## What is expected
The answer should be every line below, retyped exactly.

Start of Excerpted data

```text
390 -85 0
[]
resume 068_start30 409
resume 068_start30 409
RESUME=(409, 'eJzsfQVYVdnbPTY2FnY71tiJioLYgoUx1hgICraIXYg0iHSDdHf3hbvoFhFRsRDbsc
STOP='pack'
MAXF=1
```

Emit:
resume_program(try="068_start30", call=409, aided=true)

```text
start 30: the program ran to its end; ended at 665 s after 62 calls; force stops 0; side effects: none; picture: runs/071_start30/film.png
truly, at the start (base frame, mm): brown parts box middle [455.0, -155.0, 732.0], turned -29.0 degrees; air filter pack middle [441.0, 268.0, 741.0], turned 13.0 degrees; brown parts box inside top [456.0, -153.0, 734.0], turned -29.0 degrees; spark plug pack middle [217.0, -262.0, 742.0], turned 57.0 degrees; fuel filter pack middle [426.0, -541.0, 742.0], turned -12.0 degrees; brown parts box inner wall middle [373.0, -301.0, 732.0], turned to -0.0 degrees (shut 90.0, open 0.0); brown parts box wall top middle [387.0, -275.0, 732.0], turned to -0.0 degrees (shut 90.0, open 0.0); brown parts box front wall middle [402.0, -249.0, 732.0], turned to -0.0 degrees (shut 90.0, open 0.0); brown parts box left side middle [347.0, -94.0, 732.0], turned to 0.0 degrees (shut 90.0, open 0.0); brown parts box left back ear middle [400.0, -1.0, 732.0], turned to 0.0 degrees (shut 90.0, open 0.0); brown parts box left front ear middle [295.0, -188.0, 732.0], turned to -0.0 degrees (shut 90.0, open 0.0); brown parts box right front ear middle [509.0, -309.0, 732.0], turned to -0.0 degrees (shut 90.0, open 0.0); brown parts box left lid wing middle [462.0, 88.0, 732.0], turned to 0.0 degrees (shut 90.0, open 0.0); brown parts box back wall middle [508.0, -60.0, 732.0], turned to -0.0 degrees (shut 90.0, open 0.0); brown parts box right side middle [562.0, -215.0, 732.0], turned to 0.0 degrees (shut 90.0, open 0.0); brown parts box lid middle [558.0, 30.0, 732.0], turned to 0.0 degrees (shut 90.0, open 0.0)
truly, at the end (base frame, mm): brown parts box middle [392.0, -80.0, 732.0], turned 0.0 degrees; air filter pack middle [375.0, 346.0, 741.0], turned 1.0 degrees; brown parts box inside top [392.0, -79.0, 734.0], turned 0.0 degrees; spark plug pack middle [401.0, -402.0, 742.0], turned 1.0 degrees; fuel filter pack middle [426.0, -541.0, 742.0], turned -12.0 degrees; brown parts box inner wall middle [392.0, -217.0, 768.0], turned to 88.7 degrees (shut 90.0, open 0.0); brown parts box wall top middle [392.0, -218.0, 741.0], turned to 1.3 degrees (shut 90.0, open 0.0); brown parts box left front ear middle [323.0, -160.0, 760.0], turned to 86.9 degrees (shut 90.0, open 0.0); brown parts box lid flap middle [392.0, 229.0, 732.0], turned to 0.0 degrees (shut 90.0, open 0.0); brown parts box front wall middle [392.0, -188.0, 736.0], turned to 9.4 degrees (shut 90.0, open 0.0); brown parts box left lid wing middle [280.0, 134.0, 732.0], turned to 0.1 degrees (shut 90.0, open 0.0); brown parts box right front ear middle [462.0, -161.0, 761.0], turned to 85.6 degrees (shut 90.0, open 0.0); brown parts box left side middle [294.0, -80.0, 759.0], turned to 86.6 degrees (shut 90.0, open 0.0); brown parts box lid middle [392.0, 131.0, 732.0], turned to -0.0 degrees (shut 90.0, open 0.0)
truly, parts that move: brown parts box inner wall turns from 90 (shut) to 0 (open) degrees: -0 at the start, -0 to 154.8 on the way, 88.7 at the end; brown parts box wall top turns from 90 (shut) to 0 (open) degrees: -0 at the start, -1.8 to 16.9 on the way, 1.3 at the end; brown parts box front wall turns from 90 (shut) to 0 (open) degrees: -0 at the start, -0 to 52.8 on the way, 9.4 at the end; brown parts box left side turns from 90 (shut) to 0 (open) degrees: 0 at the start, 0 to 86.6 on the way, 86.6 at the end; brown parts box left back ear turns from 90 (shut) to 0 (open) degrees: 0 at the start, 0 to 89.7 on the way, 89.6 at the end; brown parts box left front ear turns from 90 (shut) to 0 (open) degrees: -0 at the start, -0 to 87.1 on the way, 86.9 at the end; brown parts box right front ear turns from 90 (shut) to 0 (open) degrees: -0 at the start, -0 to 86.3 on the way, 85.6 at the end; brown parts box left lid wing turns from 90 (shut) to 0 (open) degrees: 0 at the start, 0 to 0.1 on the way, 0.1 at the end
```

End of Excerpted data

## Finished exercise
```text
390 -85 0
[]
resume 068_start30 409
resume 068_start30 409
RESUME=(409, 'eJzsfQVYVdnbPTY2FnY71tiJioLYgoUx1hgICraIXYg0iHSDdHf3hbvoFhFRsRDbsc
STOP='pack'
MAXF=1
```

Emit:
resume_program(try="068_start30", call=409, aided=true)

```text
start 30: the program ran to its end; ended at 665 s after 62 calls; force stops 0; side effects: none; picture: runs/071_start30/film.png
truly, at the start (base frame, mm): brown parts box middle [455.0, -155.0, 732.0], turned -29.0 degrees; air filter pack middle [441.0, 268.0, 741.0], turned 13.0 degrees; brown parts box inside top [456.0, -153.0, 734.0], turned -29.0 degrees; spark plug pack middle [217.0, -262.0, 742.0], turned 57.0 degrees; fuel filter pack middle [426.0, -541.0, 742.0], turned -12.0 degrees; brown parts box inner wall middle [373.0, -301.0, 732.0], turned to -0.0 degrees (shut 90.0, open 0.0); brown parts box wall top middle [387.0, -275.0, 732.0], turned to -0.0 degrees (shut 90.0, open 0.0); brown parts box front wall middle [402.0, -249.0, 732.0], turned to -0.0 degrees (shut 90.0, open 0.0); brown parts box left side middle [347.0, -94.0, 732.0], turned to 0.0 degrees (shut 90.0, open 0.0); brown parts box left back ear middle [400.0, -1.0, 732.0], turned to 0.0 degrees (shut 90.0, open 0.0); brown parts box left front ear middle [295.0, -188.0, 732.0], turned to -0.0 degrees (shut 90.0, open 0.0); brown parts box right front ear middle [509.0, -309.0, 732.0], turned to -0.0 degrees (shut 90.0, open 0.0); brown parts box left lid wing middle [462.0, 88.0, 732.0], turned to 0.0 degrees (shut 90.0, open 0.0); brown parts box back wall middle [508.0, -60.0, 732.0], turned to -0.0 degrees (shut 90.0, open 0.0); brown parts box right side middle [562.0, -215.0, 732.0], turned to 0.0 degrees (shut 90.0, open 0.0); brown parts box lid middle [558.0, 30.0, 732.0], turned to 0.0 degrees (shut 90.0, open 0.0)
truly, at the end (base frame, mm): brown parts box middle [392.0, -80.0, 732.0], turned 0.0 degrees; air filter pack middle [375.0, 346.0, 741.0], turned 1.0 degrees; brown parts box inside top [392.0, -79.0, 734.0], turned 0.0 degrees; spark plug pack middle [401.0, -402.0, 742.0], turned 1.0 degrees; fuel filter pack middle [426.0, -541.0, 742.0], turned -12.0 degrees; brown parts box inner wall middle [392.0, -217.0, 768.0], turned to 88.7 degrees (shut 90.0, open 0.0); brown parts box wall top middle [392.0, -218.0, 741.0], turned to 1.3 degrees (shut 90.0, open 0.0); brown parts box left front ear middle [323.0, -160.0, 760.0], turned to 86.9 degrees (shut 90.0, open 0.0); brown parts box lid flap middle [392.0, 229.0, 732.0], turned to 0.0 degrees (shut 90.0, open 0.0); brown parts box front wall middle [392.0, -188.0, 736.0], turned to 9.4 degrees (shut 90.0, open 0.0); brown parts box left lid wing middle [280.0, 134.0, 732.0], turned to 0.1 degrees (shut 90.0, open 0.0); brown parts box right front ear middle [462.0, -161.0, 761.0], turned to 85.6 degrees (shut 90.0, open 0.0); brown parts box left side middle [294.0, -80.0, 759.0], turned to 86.6 degrees (shut 90.0, open 0.0); brown parts box lid middle [392.0, 131.0, 732.0], turned to -0.0 degrees (shut 90.0, open 0.0)
truly, parts that move: brown parts box inner wall turns from 90 (shut) to 0 (open) degrees: -0 at the start, -0 to 154.8 on the way, 88.7 at the end; brown parts box wall top turns from 90 (shut) to 0 (open) degrees: -0 at the start, -1.8 to 16.9 on the way, 1.3 at the end; brown parts box front wall turns from 90 (shut) to 0 (open) degrees: -0 at the start, -0 to 52.8 on the way, 9.4 at the end; brown parts box left side turns from 90 (shut) to 0 (open) degrees: 0 at the start, 0 to 86.6 on the way, 86.6 at the end; brown parts box left back ear turns from 90 (shut) to 0 (open) degrees: 0 at the start, 0 to 89.7 on the way, 89.6 at the end; brown parts box left front ear turns from 90 (shut) to 0 (open) degrees: -0 at the start, -0 to 87.1 on the way, 86.9 at the end; brown parts box right front ear turns from 90 (shut) to 0 (open) degrees: -0 at the start, -0 to 86.3 on the way, 85.6 at the end; brown parts box left lid wing turns from 90 (shut) to 0 (open) degrees: 0 at the start, 0 to 0.1 on the way, 0.1 at the end
```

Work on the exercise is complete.